Dio non può semplicemente ignorare tutta la disobbedienza degli uomini, tutto il male della storia, non può trattarlo come cosa irrilevante ed insignificante. Una tale specie di «misericordia», di «perdono incondizionato» sarebbe quella «grazia a buon mercato», contro la quale Dietrich Bonhoeffer, di fronte all'abisso del male del suo tempo, si è a ragione pronunciato. L'ingiustizia, il male come realtà non può semplicemente essere ignorato, lasciato stare. Deve essere smaltito, vinto. Solo questa è la vera misericordia. E che ora, poiché gli uomini non ne sono in grado, lo faccia Dio stesso - questa e la bontà «incondizionata» di Dio, una bontà che non può mai essere in contraddizione con la verità e la connessa giustizia. «Se siamo infedeli, lui rimane fedele, perché non può rinnegare se stesso», scrive Paolo a Timoteo (2 Tim 2,13).

«Ecce homo» - questa parola acquisisce spontaneamente una profondità che va al di là del momento. In Gesù appare l'essere umano come tale. In lui si manifesta la miseria di tutti i colpiti e rovinati. Nella sua miseria si rispecchia la disumanità del potere umano, che schiaccia così l'impotente. In Lui si rispecchia ciò che chiamiamo «peccato»: ciò che l'uomo diventa quando volge le spalle a Dio e prende autonomamente in mano il governo del mondo.
Ma è vero anche l'altro aspetto: a Gesù non può essere tolta la sua intima dignità. Resta presente in Lui il Dio nascosto. Anche l'uomo percosso ed umiliato rimane immagine di Dio. Da quando Gesù si è lasciato percuotere, proprio i feriti e i percossi sono immagine del Dio che ha voluto soffrire per noi. Così, nel mezzo della sua passione, Gesù e immagine di speranza: Dio sta dalla parte dei sofferenti.
Gesù ha compiuto fino in fondo l'atto di consacrazione, la consegna sacerdotale di se stesso e del mondo a Dio (cfr Gv 17,19).
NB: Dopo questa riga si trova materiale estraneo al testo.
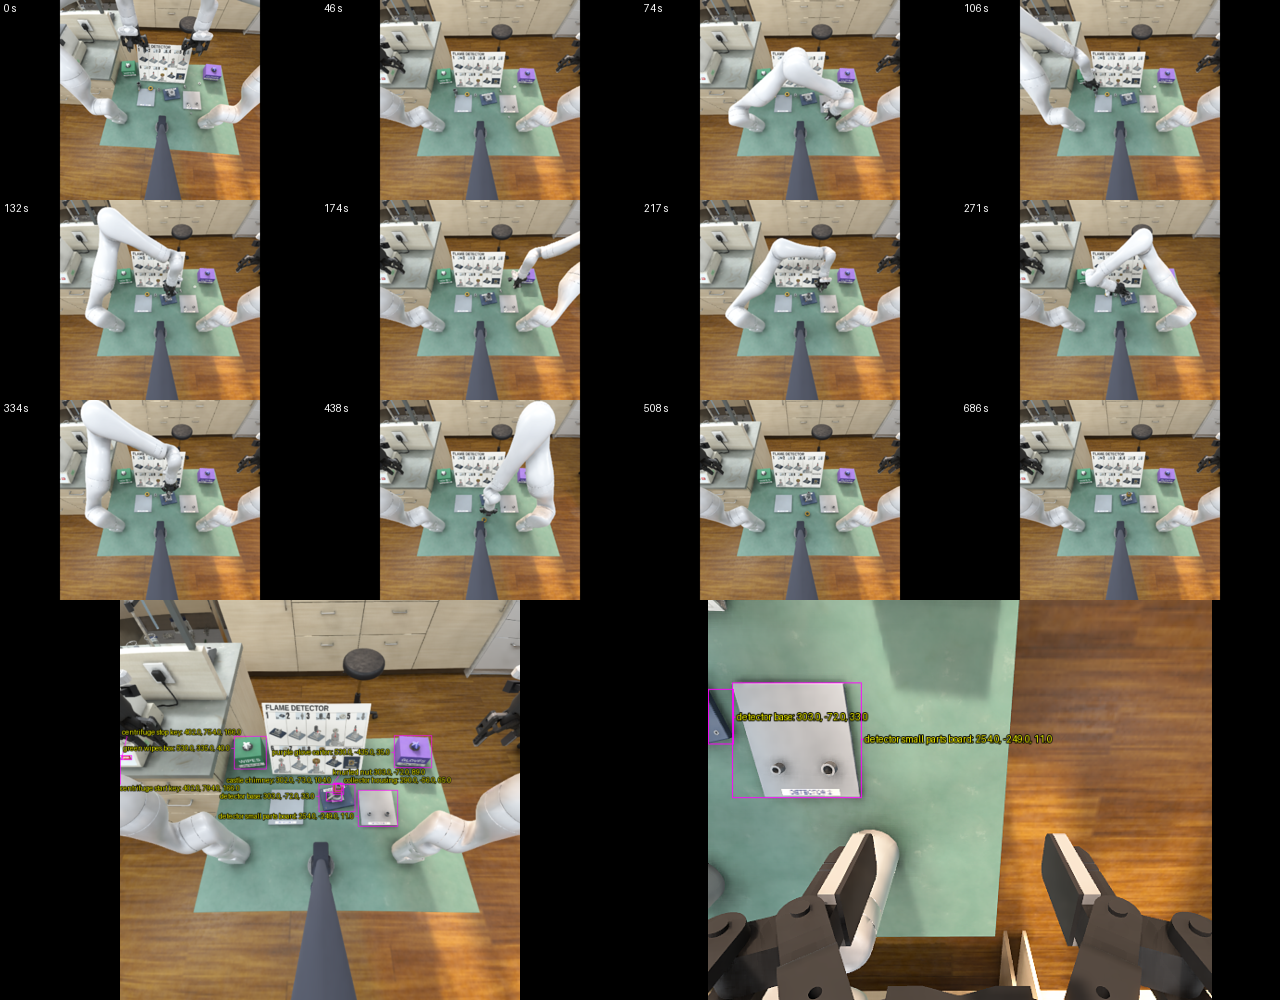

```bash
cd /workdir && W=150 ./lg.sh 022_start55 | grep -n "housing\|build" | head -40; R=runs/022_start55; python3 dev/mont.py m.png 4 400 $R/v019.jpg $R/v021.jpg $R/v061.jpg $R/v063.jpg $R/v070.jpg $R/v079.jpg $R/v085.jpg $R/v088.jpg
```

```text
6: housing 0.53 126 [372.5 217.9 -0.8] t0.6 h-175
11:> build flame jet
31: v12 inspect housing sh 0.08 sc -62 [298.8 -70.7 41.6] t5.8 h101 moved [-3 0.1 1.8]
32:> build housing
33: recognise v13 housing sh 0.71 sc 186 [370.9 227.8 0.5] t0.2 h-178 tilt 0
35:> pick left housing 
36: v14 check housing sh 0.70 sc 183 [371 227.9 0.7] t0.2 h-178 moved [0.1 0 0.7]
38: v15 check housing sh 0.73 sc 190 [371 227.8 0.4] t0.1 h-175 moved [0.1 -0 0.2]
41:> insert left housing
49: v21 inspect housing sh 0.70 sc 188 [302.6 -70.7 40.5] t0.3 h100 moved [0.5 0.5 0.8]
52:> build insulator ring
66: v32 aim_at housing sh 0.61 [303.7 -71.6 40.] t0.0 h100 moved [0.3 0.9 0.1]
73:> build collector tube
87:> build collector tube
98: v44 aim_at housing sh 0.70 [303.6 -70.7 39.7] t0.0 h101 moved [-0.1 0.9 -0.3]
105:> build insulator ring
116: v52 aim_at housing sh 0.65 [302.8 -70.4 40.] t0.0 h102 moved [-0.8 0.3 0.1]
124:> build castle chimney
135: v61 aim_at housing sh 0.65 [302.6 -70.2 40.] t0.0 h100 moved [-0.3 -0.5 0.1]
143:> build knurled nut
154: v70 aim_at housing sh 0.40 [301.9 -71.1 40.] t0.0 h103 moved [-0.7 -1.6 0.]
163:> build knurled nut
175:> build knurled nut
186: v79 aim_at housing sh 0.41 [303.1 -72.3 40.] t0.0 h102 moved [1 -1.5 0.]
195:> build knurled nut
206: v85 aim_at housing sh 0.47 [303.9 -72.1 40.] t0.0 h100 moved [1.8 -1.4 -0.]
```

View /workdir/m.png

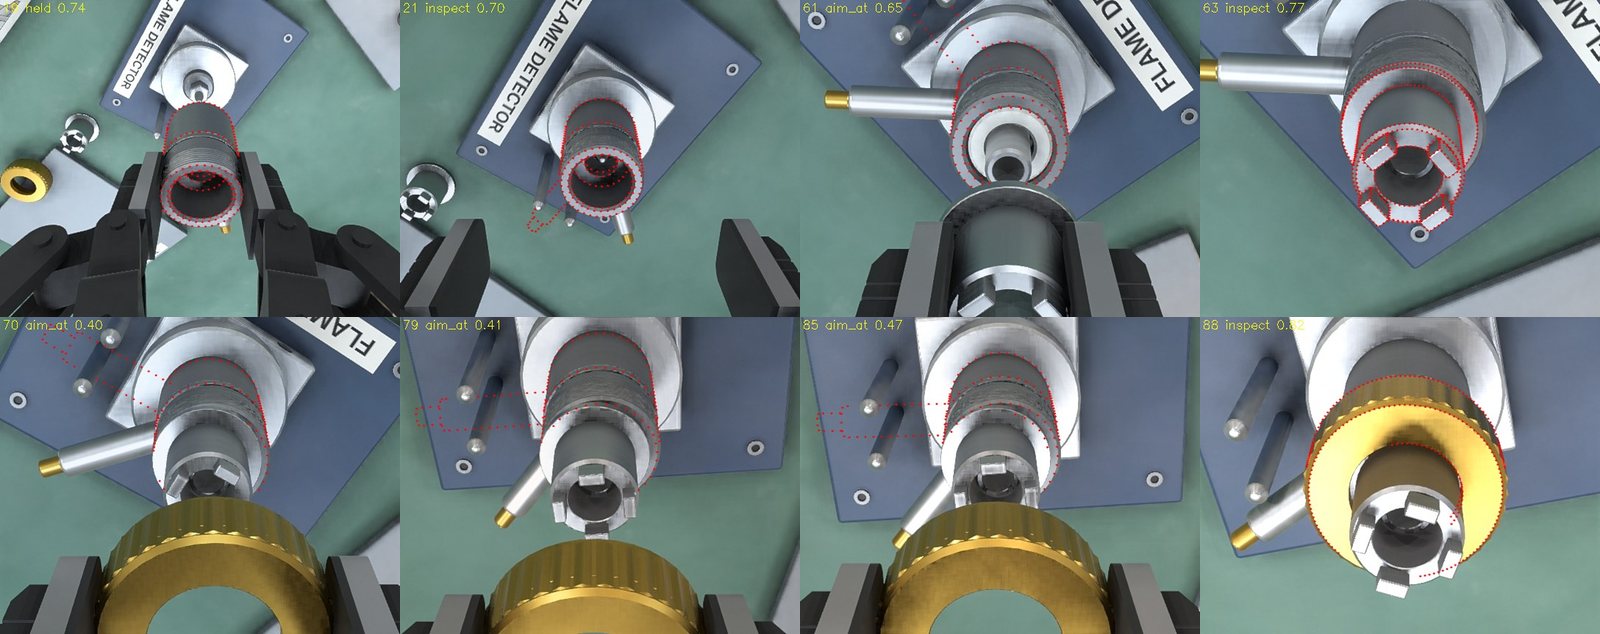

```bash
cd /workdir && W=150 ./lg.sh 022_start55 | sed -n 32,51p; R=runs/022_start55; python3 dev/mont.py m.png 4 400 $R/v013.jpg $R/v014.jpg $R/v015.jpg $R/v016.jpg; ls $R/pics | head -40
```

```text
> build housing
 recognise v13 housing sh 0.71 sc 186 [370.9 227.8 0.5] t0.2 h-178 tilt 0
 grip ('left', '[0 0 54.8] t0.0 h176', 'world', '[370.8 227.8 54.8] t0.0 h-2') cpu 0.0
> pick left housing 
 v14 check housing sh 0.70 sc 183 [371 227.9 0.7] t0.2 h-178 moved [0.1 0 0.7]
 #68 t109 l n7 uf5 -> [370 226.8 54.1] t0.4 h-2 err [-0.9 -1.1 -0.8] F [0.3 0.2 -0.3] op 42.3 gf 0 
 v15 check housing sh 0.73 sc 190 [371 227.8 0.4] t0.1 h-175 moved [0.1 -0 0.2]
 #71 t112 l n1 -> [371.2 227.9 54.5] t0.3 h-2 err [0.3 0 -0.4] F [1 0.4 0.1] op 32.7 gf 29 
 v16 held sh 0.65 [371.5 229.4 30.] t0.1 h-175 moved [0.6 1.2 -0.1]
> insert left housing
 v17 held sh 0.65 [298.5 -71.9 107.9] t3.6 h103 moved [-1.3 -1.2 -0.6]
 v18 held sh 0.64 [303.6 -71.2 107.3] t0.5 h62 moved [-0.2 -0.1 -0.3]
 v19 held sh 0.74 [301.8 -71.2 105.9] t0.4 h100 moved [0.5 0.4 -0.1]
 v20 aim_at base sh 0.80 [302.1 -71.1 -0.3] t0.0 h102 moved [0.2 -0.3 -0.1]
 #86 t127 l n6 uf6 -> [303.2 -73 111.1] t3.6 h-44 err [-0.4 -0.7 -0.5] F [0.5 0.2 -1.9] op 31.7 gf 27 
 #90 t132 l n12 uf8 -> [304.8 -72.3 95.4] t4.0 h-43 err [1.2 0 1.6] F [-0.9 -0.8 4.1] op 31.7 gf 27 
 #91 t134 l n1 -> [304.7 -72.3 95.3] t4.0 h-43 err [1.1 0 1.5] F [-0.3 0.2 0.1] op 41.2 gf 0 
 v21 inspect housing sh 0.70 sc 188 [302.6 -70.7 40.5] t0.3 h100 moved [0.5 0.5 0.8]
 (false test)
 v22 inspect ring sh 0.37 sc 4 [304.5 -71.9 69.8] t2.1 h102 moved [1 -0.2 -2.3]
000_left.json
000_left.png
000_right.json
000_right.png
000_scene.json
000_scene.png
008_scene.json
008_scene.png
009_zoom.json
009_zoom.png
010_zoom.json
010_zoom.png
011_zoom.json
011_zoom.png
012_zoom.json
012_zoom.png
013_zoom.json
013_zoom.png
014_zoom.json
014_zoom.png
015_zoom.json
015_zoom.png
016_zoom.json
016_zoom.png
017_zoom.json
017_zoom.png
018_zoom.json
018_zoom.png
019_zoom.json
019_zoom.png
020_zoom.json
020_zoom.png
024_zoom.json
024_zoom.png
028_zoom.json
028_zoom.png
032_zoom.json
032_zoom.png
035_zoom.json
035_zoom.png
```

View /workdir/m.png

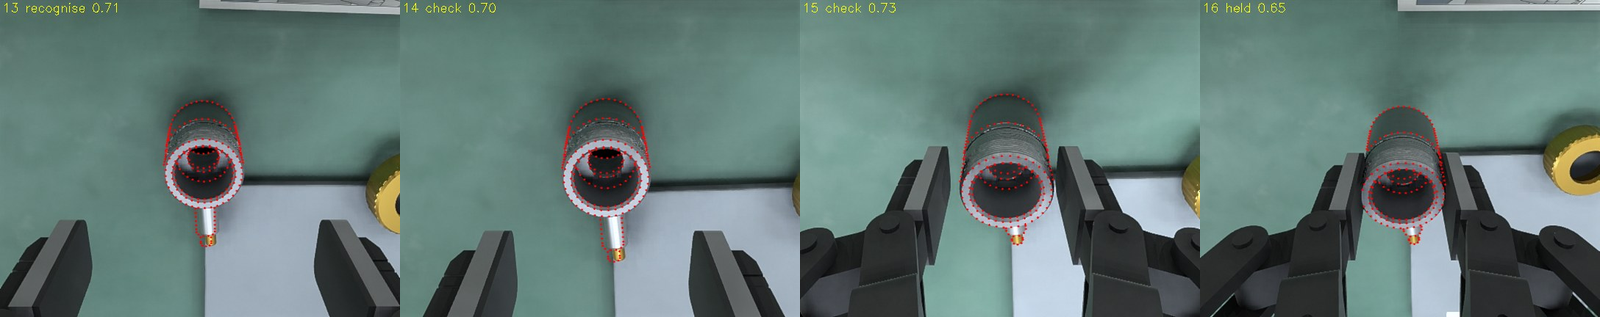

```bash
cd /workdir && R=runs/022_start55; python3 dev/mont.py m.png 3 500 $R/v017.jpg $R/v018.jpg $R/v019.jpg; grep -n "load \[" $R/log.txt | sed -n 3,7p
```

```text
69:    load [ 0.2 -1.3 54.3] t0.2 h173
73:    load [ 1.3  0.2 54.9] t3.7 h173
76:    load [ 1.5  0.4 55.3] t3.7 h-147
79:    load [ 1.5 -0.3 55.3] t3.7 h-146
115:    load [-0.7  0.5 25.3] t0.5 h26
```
Cosi risplende in questa parola il grande mistero della croce. È stata compiuta la nuova liturgia cosmica. Al posto di tutti gli altri atti cultuali subentra la croce di Gesù come l'unica vera glorificazione di Dio, nella quale Dio glorifica se stesso mediante Colui in cui Egli ci dona il suo amore e così ci attrae in alto verso di se.
I Vangeli sinottici caratterizzano la morte come evento cosmico e liturgico; il sole si oscura, il velo del tempio si squarcia in due, la terra trema, dei morti risuscitano. Più importante ancora del segno cosmico è un processo di fede: il centurione - comandante del plotone d'esecuzione - nello sconvolgimento per gli avvenimenti che vede, riconosce Gesù come Figlio di Dio: «Davvero, quest'uomo era Figlio di Dio» (Mc 15,39). Sotto la croce prende inizio la Chiesa dei pagani. A partire dalla croce, il Signore raduna gli uomini per la nuova comunità della Chiesa universale. In virtu del Figlio sofferente essi riconoscono il vero Dio.